2003年3月21日
中央教育審議会(会長=鳥居泰彦・前慶應義塾長)は3月20日、「新しい時代にふさわしい教育基本法と教育振興基本計画の在り方について」遠山文部科 学相に答申しました。
この答申は、私たちが認めがたい多くの問題点を持っています。
まず、第1に、教育基本法の改定の方向を打ち出したことです。その理由にあげているのは、情報化、グローバル化など「時代の変化」であり、現行教育基本法
の果たしてきた役割の総括からではなく理由になっていません。そして改定方向の内容には、「日本の伝統・文化の尊重、郷土や国を愛する心」「『公共』の精神、
道徳心、自律心の涵養」など、憲法で定める思想・良心の自由を奪う国家主義的色彩が濃厚なものが掲げられています。また、あいまいな内容ながら「家庭」
「宗教教育」など、憲法に関わる問題にも言及していることは注意すべきです。
第2に、「21世紀を切り開く心豊かでたくましい日本人の育成」という大目標が掲げられるなかで、国際競争を勝ち抜くために国家に必要な人材づくりに重点 があり、ゆとりを大切にする視点や、また国際的にも確立してきている人権という視点に欠けたものであり、子どもや青年の要求に応えたものではないことです。

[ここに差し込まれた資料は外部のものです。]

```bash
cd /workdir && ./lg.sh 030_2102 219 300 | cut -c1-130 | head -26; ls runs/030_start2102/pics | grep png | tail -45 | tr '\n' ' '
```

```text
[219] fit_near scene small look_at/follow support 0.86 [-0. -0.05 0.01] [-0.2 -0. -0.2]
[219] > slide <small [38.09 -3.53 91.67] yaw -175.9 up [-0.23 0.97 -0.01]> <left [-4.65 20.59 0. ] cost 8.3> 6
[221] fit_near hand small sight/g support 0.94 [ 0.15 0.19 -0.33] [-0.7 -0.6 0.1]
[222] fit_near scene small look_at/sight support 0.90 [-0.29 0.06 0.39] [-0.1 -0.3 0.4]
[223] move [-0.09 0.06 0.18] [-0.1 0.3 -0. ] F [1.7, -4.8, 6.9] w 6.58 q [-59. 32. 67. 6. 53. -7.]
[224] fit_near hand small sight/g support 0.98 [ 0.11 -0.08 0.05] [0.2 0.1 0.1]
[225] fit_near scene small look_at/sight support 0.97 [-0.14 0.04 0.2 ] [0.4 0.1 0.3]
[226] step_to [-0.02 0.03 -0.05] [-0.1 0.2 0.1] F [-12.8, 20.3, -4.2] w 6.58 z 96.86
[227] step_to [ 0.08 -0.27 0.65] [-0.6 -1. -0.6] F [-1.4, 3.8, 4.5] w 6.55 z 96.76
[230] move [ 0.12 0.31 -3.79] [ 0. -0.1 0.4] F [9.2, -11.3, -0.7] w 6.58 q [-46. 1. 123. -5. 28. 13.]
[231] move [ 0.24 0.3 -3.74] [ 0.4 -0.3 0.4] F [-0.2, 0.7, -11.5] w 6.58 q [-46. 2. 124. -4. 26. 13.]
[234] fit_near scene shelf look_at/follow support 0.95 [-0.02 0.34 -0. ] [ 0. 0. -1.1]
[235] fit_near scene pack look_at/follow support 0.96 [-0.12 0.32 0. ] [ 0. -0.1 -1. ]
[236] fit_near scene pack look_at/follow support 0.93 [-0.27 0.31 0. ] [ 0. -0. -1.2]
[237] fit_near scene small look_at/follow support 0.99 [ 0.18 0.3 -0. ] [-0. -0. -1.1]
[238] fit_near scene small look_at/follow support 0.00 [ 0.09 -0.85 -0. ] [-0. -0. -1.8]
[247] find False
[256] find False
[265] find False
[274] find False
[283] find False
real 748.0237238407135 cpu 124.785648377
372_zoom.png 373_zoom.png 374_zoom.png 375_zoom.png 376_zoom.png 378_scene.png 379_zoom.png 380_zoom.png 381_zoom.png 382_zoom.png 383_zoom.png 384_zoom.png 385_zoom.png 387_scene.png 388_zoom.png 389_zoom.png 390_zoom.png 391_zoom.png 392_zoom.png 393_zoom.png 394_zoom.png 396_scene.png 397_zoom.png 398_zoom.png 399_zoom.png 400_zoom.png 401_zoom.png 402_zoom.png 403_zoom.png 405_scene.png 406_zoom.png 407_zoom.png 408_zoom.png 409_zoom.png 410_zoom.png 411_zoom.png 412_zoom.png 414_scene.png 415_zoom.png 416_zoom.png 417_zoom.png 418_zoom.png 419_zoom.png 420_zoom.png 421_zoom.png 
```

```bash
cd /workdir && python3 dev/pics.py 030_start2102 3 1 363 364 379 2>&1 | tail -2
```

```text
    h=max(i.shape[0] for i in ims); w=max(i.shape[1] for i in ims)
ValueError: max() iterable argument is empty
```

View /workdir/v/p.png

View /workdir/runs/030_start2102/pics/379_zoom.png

しかも、第3に、昨年11月の中間報告公表後、賛否半ばする世論が明らかになりながら、拙速な審議のもとで答申されたものです。また、答申は、学校制度は
今後の検討とし、教育振興基本計画については例示にとどまっており、教育のための全体構想とはいえません。教育基本法の見直しだけが突出したものであり、市民をまじえた議論や合意にいたってはまったく行われていないといっても過言ではありません。
したがって、平和フォーラムは、この答申にもとづく教育基本法の改定作業に入ることは断じて容認できません。憲法と密接不可分である教育基本法が
その改定方向に憲法に抵触するおそれをもっている以上、中教審に対して再検討を求めます。また、広範な市民による議論をすすめながらその意見を反映させる
ことが必要です。あくまでも教育基本法の改悪に反対し、基本法の理念を実現する運動を、日教組をはじめ広く市民と協議・連携しながら強めていきます。